KATZMANN, Circuit Judge.

This appeal arises out of the conviction of Joseph P. Thorn (“Thorn”) in the United States District Court for the Northern District of New York (Frederick J. Scullin Jr., Chief Judge) of nine counts of violating the Clean Air Act, 42 U.S.C. § 7413(c) (2000), and one count of conspiracy to promote money laundering, 18 U.S.C. § 1956(a)(1)(A), (h) (2000). The government challenges various decisions of the District Court imposing the defendant’s sentence, and the defendant cross appeals the District Court’s denial of his Rule 29 motion for judgment of acquittal seeking dismissal of the money laundering count. For the reasons that follow, we vacate the sentence imposed and remand for resen-tencing. We affirm the District Court’s denial of the defendant’s Rule 29 motion.

Facts and Procedural Background

Thorn was the owner of A+ Environmental Services, Inc. (“A+”), an asbestos abatement company in upstate New York. After a four-week trial, a jury convicted him of nine counts (Counts One to Nine) of violating the Clean Air Act, 42 U.S.C. § 7413(c), and one count (Count Ten) of conspiracy to launder money, 18 U.S.C. § 1956(a)(1)(A)®, (h). Subsequent to a sentencing hearing on July 18, 2001, the District Court sentenced Thorn, on October 30, 2001, 1 to a total term of sixty-five months incarceration followed by three years supervised release, forfeiture of $939,079.98, and restitution of $299,593.40.

Various state and federal laws apply to the removal of asbestos to protect workers, the public, and the environment.

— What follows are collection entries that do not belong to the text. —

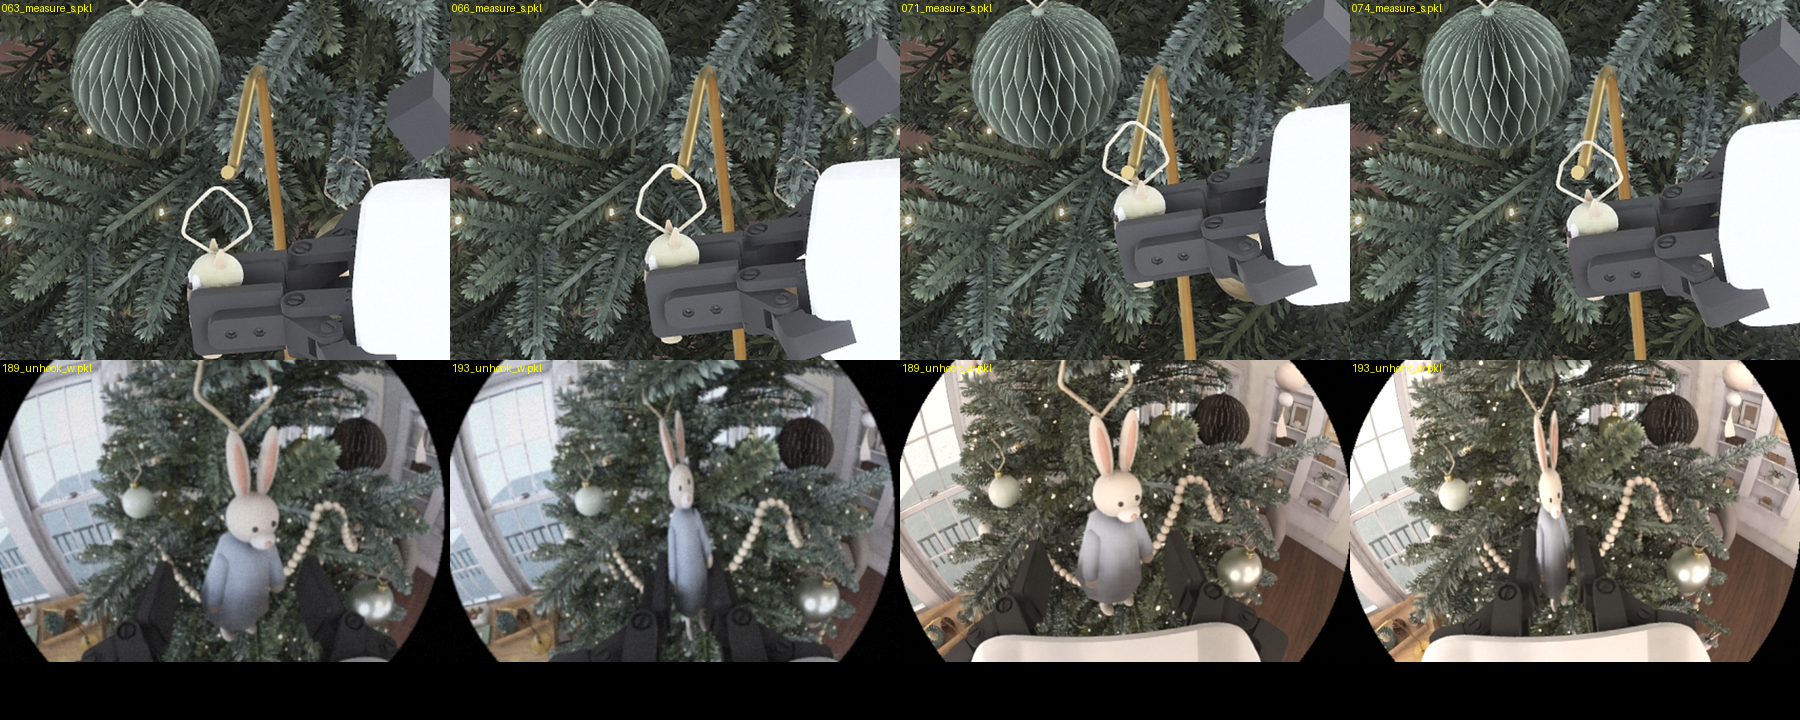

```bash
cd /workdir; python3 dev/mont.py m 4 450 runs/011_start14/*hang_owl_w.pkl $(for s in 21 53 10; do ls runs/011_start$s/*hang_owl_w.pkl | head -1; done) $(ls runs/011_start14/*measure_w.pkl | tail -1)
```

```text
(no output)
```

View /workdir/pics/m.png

See generally 29 C.F.R. § 1926.1101 (2002); 40 C.F.R. §§ 61.141, 61.145, 61.150, 61.154 (2002); N.Y. Comp.Codes R. & Regs. tit. 12, § 56 (2001). For example, operators of removal projects involving at least 260 linear feet or 160 square feet of regulated asbestos-containing material must notify government authorities prior to commencing the work so that these agencies can monitor for compliance with the law. See 40 C.F.R. § 61.145(a)(1)®, (b). Workers must construct containment areas and set up negative air ventilation and filtration systems at the work site, precautions that are to remain in place until laboratory analysis confirms that the asbestos has been appropriately removed. See 29 C.F.R. § 1926.1101(f)-(g). During removal operations, workers are required to wet the asbestos with amended water 2 to pre *112 vent the release of asbestos fibers into the air and to wear respirators and protective clothing to protect themselves. See id. § 1926.1101(g)-(i). Workers also must go through a decontamination unit before they are permitted to leave the containment area. See id. § 1926.1101(j)(l)(i). Removed asbestos must be kept wet, appropriately sealed, and transported to landfills specifically licensed to dispose of asbestos. See 40 C.F.R. §§ 61.145(c)(6)®, 61.150. Accredited laboratories collect and analyze samples of the air before, during, and after the project and monitor worker exposure during the project. See 29 C.F.R. § 1926.1101(f).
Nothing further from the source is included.